A will to achieve the seemingly impossible, a resilient and resourceful temperament, these have always been the hallmarks of the Bermudian character. Adversity eventually spurs us to action, it has never permanently crippled us; hardship has always forced us to critically evaluate our choices, learn from our errors and retrench and recalibrate where necessary.

Clearly we have a period of reflection and reappraisal ahead of us. Equally clearly we will be faced with some decisions we would rather not have to make. But they cannot be postponed indefinitely.

In simple terms Bermuda must make the shift back to a robust, private sector-driven economy, with Government providing essential support services and infrastructure to facilitate such growth.

Unessential services will have to be eliminated, trimmed or privatised because we can literally no longer afford to pay for them.

Over the last decade, while the size of the Bermuda population has dwindled and the economy has softened, the Government added 860 new public sector jobs.

The total number of white-collar workers went from 4,907 in 2003/2004 to 5,767 in 2011/2012. As has been pointed out more than once in recent weeks, that is the equivalent of adding an entire Fire Department (103 staff), Police Service (481) and Department of Corrections (278) to the Government payroll at a time when public revenues were going into free fall.

Government, it should be remembered, only creates the conditions for businesses to create wealth; it does not generate a single penny of economic activity by itself. Private sector tax dollars are required to pay for every public service salary and every public sector outlay.

Bermuda is faced with a shrinking tax base, stagnant economic growth and increased borrowing and deficit-spending to close our budget gaps. The rapid — and financially unsustainable — rate of growth in the Civil Service and an attendant increase in red tape both mitigate against private sector investment and new employment opportunities.

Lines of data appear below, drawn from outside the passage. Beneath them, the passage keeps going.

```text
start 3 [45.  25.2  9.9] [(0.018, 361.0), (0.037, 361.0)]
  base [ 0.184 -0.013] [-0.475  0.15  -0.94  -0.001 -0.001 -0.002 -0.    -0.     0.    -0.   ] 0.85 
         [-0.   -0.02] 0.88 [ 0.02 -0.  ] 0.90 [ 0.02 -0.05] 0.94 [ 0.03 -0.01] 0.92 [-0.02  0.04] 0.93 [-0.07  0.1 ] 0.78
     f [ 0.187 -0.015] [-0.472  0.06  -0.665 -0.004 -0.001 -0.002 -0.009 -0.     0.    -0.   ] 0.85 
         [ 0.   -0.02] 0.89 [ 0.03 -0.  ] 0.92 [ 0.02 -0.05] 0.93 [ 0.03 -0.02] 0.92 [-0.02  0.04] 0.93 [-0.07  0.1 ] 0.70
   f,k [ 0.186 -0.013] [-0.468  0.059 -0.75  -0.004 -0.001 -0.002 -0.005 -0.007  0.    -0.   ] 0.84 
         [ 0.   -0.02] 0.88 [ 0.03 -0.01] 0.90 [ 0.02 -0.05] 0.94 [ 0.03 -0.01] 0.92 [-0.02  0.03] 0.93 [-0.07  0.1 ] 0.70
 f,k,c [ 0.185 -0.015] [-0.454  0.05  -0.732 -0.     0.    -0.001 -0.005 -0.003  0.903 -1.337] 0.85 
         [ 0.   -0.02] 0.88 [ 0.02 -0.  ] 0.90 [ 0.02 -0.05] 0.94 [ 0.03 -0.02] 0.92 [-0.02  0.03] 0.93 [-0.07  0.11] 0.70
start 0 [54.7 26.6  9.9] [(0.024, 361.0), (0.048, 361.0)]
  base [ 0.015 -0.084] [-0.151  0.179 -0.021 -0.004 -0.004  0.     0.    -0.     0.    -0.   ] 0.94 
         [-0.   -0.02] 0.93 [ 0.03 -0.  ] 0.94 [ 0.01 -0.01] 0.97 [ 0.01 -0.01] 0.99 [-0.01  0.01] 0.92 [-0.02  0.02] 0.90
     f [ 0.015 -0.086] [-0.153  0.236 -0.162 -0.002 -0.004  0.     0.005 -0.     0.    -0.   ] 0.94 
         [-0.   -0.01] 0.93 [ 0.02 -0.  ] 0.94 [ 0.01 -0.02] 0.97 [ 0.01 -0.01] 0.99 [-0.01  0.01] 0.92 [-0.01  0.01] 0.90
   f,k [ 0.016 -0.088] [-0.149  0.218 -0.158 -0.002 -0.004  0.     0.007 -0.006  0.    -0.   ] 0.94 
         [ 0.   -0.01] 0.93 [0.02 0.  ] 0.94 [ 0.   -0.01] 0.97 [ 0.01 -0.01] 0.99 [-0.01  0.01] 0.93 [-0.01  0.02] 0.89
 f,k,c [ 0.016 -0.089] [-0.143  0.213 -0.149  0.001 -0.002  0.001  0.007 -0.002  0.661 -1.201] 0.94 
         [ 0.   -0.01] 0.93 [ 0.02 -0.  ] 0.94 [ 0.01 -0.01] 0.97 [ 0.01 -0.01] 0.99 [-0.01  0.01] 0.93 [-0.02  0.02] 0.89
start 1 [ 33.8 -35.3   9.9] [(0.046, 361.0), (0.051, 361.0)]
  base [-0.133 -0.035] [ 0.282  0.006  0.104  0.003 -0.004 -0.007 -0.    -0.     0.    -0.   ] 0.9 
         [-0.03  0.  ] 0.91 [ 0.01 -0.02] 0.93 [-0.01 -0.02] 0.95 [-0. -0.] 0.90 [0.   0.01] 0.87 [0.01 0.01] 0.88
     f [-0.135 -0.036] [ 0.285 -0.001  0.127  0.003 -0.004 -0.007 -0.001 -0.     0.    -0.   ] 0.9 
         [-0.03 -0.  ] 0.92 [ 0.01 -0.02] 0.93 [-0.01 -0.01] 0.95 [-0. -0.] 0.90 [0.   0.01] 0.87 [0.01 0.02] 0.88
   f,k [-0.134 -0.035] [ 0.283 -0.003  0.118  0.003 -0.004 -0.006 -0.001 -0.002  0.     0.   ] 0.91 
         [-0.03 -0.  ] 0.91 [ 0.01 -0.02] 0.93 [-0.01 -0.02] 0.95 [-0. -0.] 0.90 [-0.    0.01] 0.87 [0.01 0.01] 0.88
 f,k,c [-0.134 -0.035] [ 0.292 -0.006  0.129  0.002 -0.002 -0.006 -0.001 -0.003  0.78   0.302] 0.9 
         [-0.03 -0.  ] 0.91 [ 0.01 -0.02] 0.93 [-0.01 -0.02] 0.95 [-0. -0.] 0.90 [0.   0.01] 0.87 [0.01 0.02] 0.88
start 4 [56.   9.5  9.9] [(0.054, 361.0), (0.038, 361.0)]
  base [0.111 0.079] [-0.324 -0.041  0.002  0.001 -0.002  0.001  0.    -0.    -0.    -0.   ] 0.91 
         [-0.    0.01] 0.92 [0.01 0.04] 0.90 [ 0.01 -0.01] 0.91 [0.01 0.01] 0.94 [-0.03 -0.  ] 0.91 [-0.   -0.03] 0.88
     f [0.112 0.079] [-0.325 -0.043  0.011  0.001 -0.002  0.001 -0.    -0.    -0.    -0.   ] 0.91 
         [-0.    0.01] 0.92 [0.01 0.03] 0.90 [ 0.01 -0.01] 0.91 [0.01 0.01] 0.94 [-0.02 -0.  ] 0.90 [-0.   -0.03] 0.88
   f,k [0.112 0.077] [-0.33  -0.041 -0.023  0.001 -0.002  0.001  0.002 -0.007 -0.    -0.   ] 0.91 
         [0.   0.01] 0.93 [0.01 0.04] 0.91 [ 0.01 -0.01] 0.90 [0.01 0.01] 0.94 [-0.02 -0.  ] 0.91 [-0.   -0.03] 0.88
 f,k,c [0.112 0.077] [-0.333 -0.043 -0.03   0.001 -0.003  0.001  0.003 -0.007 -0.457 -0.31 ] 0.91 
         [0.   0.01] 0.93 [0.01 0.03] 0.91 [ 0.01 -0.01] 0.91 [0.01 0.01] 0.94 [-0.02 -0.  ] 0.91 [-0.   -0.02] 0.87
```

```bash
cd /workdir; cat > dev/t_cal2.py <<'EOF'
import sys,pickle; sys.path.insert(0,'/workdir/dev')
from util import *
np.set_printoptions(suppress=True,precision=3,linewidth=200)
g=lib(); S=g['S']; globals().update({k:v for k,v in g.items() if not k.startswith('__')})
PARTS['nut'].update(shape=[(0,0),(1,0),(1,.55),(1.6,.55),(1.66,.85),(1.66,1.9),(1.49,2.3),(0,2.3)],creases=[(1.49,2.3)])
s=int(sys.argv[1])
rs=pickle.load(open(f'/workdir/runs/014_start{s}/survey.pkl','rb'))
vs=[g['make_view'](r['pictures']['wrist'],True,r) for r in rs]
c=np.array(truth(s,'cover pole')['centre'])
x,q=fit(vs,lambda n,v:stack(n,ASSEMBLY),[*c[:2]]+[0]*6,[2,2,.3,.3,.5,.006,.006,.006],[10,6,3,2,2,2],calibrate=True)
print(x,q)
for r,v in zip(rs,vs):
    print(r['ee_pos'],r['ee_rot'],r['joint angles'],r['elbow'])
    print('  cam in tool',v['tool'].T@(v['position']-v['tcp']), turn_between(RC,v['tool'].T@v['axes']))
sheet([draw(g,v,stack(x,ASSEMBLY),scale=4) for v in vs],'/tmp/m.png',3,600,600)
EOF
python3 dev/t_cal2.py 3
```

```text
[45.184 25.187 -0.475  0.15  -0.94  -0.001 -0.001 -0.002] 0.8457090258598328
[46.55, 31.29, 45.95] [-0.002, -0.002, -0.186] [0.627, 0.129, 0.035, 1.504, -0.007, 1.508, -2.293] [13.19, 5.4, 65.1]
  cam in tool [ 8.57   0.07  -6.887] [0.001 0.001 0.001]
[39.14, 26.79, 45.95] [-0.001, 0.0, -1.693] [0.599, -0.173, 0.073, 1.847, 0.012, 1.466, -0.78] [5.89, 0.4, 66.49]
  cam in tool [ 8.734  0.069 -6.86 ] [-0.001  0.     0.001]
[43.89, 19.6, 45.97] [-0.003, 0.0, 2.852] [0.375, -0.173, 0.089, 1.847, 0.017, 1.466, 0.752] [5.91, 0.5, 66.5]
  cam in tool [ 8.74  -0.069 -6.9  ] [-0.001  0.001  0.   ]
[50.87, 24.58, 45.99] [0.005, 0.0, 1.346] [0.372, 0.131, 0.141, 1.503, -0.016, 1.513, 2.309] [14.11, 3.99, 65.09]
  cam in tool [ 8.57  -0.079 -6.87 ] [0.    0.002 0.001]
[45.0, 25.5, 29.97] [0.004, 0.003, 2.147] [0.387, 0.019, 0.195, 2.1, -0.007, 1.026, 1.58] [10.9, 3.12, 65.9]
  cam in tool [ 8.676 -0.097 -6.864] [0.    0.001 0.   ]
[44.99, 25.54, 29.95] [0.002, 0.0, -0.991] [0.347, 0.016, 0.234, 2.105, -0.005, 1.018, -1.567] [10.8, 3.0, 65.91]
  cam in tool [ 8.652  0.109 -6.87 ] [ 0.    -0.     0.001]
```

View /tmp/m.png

So we have no option but to reform and restructure the bureaucracy, to introduce the sort of efficiencies we are now free to choose and craft and shape for ourselves. For in the not too distant future they may well be imposed on us.

Outside lending agencies and regulatory institutions will inevitably balk at continuing to loan Bermuda money it can never hope to pay back without a comprehensive overhaul of its public sector and a renewed emphasis on facilitating private sector economic growth.

Continuing to deny that a crisis is pending will not make it go away. Facts, as Aldous Huxley said, simply do not cease to exist because they are ignored.

Bermuda could do worse than to retrieve the Spending & Government Efficiency (Sage) commission’s recommendations from the unmarked grave where they were quickly consigned when it was clear a political backlash was brewing in the public sector.

Every practising politician interested in re-election is, of course, concerned with the possibility of alienating votes — particularly such a key bloc of votes as the Civil Service. And every civil servant is naturally concerned with keeping his or her job.

But the magnitude of the crisis we are facing demands courage and selflessness on the part of our politicians, realism and pragmatism on the part of our public sector unions and a degree of trust, cooperation and flexibility on both of their parts which Bermuda has not experienced in recent years.

Bermuda can be an island of “unlimited impossibilities” again — but the first impossible thing we must achieve, as a matter of urgency, is the building of confidence between Government and the white-collar unions.